Od kilku dni wróciłam do intensywniejszej pracy zawodowej. Od czasu śmierci mamy pracowalam mniej. Teraz chcę wrócić do normalnych zarobków i normalnej umysłowej aktywności. Nic mnie tak nie przeraża jak niesprawność umysłowa. W moim wieku trzeba już o umysł dbać. Praca mi w tym pomaga i nie mam zamiaru przejść na emeryturę. Jeszcze nie teraz. Te dwa miesiące prawie mniejszej aktywności mnie rozleniwiły. Jogi nie było, bo choinka przeszkadzała. Pracy zawodowej było mniej, bo brak motywacji. Czas to zmienić...
Chyba jednak trzeba będzie zmienić ten mój piekarnik, bo zacheca myszy. Kiedyś były aż 4. Całe gniazdo małych, ślicznych myszek. Krzysiek chce wpuścić koty. Ja się nie zgadzam. Wolałabym żywołapkę i wynieść je gdzieś z daleka od domu. Dziś chyba urządzenie kupię. Mysz też ma prawo do zycia. Mam sentyment do myszy, bo kiedyś miałam białą i była urocza... Oswojona... Tak fajnie mnie łaskotała wąsikami po nosie...:)
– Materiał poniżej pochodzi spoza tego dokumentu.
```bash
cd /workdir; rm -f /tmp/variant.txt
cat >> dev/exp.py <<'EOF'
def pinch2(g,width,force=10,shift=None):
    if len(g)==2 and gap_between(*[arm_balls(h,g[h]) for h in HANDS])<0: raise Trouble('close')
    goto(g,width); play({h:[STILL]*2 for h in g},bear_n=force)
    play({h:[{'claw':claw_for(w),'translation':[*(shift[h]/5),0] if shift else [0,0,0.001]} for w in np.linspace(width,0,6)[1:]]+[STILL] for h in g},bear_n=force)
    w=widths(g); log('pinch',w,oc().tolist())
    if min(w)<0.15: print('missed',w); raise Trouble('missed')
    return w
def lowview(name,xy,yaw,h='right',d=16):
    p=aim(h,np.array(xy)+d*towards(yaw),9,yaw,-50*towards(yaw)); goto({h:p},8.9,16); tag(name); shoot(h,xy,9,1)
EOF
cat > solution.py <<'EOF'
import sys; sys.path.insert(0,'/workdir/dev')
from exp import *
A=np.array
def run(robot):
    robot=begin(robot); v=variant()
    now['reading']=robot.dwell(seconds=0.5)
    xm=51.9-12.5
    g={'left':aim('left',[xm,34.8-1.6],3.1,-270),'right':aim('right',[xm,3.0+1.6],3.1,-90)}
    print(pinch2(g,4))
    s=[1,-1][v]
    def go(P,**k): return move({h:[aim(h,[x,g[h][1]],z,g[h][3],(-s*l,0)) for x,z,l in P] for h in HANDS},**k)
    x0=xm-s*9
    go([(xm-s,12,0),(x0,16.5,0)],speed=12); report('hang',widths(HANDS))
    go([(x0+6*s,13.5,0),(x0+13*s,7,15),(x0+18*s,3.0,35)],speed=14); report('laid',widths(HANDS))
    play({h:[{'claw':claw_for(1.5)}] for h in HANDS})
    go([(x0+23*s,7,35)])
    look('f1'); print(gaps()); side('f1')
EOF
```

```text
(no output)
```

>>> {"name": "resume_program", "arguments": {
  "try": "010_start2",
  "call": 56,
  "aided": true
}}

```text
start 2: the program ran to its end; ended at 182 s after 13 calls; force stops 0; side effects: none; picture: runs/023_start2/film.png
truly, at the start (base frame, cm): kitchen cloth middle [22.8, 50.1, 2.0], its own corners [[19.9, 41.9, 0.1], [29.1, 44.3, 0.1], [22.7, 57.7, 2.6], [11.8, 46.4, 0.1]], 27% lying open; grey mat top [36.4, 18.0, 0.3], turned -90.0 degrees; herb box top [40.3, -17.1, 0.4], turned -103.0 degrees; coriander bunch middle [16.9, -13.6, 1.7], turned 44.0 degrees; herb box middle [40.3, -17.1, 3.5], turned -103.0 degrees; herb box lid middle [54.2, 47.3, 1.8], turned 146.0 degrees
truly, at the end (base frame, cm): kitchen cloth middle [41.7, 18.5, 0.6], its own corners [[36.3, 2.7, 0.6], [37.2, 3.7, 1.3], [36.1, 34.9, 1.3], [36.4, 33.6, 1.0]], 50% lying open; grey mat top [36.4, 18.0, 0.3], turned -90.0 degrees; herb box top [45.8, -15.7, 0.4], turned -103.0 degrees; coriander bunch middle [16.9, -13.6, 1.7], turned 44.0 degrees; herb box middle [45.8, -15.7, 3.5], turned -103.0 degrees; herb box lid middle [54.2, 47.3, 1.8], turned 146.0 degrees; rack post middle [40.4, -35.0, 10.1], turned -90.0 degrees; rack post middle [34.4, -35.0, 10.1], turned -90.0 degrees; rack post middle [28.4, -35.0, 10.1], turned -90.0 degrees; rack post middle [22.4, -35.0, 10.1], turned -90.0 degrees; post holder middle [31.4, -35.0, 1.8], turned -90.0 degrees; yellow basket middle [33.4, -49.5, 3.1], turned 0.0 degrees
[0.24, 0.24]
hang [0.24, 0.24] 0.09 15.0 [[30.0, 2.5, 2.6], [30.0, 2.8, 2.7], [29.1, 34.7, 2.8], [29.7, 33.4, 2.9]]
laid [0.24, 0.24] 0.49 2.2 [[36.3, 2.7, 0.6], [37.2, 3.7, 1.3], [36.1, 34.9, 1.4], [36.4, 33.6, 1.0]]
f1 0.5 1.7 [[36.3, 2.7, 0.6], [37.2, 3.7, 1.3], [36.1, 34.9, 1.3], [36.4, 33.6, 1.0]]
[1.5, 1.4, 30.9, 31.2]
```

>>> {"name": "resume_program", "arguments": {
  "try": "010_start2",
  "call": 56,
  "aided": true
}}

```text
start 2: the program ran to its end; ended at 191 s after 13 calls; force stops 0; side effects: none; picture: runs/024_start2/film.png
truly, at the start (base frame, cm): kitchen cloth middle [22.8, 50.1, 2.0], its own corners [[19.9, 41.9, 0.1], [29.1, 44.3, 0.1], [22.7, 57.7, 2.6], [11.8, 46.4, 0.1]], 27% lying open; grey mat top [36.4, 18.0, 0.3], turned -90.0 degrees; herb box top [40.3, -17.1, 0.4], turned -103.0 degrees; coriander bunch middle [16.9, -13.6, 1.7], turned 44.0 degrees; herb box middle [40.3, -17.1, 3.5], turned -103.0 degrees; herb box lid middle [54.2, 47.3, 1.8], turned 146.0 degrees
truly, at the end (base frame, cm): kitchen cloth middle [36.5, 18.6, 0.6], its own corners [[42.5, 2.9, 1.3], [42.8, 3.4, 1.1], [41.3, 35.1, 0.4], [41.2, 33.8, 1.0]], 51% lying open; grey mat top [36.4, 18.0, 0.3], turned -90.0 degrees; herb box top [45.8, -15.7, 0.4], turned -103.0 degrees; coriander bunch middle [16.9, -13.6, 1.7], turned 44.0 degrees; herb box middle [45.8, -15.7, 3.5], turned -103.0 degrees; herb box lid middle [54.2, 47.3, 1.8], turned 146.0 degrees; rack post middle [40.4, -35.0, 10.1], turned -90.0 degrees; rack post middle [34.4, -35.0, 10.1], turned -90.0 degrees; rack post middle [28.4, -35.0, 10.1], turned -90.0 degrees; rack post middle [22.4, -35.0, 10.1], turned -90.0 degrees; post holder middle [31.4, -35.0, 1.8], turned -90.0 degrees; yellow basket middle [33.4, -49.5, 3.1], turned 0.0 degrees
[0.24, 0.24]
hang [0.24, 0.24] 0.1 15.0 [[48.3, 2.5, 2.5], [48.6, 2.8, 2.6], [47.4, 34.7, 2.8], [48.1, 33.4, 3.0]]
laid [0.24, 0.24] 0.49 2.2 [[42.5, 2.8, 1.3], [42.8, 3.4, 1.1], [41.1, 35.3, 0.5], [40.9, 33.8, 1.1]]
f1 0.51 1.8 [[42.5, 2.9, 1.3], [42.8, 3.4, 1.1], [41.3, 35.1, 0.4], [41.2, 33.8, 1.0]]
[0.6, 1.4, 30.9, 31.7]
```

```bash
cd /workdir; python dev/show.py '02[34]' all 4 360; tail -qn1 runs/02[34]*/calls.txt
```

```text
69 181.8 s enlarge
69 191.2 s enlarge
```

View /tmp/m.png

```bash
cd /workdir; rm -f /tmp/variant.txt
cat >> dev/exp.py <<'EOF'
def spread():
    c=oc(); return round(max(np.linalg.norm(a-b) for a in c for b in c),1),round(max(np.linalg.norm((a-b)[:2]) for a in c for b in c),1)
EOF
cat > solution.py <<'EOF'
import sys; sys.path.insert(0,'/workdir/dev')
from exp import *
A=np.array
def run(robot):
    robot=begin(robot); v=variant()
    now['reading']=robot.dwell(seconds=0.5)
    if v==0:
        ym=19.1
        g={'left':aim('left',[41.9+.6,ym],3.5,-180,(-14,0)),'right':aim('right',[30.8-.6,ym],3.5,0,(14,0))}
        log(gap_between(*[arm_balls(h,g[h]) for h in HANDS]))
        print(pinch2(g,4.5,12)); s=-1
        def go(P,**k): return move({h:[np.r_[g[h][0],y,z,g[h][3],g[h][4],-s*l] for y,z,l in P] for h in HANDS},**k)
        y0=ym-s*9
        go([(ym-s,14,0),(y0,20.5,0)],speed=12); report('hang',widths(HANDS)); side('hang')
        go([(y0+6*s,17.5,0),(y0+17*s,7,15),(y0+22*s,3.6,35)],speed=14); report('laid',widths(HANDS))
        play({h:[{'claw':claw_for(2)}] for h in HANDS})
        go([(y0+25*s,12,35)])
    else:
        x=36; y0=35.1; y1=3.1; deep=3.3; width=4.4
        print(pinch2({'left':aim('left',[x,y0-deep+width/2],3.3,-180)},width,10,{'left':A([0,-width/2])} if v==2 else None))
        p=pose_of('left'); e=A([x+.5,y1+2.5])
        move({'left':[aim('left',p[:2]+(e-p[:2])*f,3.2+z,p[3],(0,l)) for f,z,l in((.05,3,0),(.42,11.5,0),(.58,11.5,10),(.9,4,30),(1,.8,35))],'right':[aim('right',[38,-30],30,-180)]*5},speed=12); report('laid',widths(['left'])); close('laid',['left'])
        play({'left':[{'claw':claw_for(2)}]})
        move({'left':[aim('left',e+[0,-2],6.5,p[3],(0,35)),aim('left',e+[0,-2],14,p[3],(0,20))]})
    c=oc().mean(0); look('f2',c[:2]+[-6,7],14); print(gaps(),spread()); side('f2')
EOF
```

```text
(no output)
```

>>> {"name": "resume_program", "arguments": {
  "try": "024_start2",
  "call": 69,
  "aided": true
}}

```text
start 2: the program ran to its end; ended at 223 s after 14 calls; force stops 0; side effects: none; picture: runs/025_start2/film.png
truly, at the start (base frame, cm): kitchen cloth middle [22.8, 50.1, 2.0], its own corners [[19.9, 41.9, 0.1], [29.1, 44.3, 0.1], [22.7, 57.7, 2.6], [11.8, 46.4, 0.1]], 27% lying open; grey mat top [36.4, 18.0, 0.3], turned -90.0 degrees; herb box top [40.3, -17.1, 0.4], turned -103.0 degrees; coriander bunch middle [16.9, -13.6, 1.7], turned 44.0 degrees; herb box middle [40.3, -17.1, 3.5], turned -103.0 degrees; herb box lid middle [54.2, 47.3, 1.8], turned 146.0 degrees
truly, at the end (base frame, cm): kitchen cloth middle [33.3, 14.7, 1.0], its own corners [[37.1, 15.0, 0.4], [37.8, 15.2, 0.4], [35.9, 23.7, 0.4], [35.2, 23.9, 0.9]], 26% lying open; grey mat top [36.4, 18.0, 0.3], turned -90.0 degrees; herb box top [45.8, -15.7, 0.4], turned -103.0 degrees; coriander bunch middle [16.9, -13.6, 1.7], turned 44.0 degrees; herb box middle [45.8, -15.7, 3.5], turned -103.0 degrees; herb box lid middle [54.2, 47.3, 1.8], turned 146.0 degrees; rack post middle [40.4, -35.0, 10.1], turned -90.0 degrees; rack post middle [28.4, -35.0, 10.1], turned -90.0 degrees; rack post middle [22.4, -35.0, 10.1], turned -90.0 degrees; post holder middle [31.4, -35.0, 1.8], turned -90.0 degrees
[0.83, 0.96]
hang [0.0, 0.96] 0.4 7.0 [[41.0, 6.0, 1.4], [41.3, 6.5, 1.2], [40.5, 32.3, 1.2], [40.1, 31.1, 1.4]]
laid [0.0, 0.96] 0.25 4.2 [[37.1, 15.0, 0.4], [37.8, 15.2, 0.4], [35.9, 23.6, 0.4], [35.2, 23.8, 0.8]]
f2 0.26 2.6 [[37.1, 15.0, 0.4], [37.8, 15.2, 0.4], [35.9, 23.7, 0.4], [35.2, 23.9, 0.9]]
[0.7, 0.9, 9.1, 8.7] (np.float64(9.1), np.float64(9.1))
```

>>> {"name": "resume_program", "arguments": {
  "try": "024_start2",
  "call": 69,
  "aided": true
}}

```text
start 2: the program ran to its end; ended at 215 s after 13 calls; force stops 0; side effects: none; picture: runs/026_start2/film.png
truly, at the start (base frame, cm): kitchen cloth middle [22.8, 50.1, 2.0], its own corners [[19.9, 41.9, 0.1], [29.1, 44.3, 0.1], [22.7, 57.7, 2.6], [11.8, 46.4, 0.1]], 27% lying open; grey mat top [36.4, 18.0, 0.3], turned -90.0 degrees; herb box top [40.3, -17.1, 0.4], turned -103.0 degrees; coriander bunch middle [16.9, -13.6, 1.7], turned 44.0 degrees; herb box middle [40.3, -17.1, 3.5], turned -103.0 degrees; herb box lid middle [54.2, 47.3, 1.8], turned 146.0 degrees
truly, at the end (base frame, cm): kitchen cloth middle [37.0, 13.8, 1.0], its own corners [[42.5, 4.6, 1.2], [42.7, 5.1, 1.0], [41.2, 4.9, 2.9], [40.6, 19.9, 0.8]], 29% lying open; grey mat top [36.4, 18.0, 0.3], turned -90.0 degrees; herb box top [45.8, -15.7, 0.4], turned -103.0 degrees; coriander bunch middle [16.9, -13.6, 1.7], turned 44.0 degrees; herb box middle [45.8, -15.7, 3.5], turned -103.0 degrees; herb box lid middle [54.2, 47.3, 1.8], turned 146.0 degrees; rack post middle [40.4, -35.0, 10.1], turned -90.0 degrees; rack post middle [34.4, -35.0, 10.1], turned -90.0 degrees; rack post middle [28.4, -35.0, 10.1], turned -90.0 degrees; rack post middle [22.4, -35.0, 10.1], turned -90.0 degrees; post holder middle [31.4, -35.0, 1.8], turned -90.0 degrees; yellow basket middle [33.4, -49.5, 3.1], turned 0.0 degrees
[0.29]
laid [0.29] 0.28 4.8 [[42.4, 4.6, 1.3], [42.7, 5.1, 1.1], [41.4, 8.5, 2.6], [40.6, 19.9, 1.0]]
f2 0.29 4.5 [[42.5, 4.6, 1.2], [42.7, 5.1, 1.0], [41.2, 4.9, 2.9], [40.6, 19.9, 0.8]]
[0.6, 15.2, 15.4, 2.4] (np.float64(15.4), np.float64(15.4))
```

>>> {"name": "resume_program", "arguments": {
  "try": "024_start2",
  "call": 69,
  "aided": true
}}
Dziś szkoła. Ma być psychologia. O wsparciu. Jutro badanie czakr. Oba tematy ciekawe. Ja badam wahadłem, ale moze sa i inne metody.
Dziś mi się nie uda wziąć udziału w mitingu NA. Jutro też nie. nie wypowiadam sie na tych mitingach, bo jestem daleka od powrotu do brania. To niemożliwe i żadne emocje z tego powodu nie są mi już bliskie. Jednak tych ludzi, no niektórych bardzo mi żal. Cierpią, zmagają sie z sobą, walczą. Niektórzy mówią o samobójstwie, niektórzy lądowali kiedyś na ulicy, zetknęli się z samobójstwem czy śmiercią z przedawkowania znajomych, mieli problemy z prawem. Zaczynam rozumieć Adriana. Też cierpiał. Za głęboko w to jednak wszedł. Nie widział perspektyw, nie miał wzorców i nie miał sie czego uczepić. Dlatego sie zniszczył. Duzo osób mu próbowało pomóc. Ja nie potrafiłam. Nie miał trzeźwego towarzystwa. Na mitingi nie chodził, bo ciągle był pod wpływem. Pracować psychicznie nie dawał rady, a z czegoś żyć trzeba było. Do tego pachniało mu wystawne życie. Skromnego nie chciał. Ciągle mi mówił, że ja żyje poniżej standardów. Ech... Inna sprawa, ze ja nie bardzo radzę sobie z ratowaniem innych. Nie wszystkie koty uratowałam, mojego chłopaka przed samobójstwem tez nie. Nie dałam rady pomóc Adrianowi, mamie. Został S z którego problemem tez sobie nie radzę.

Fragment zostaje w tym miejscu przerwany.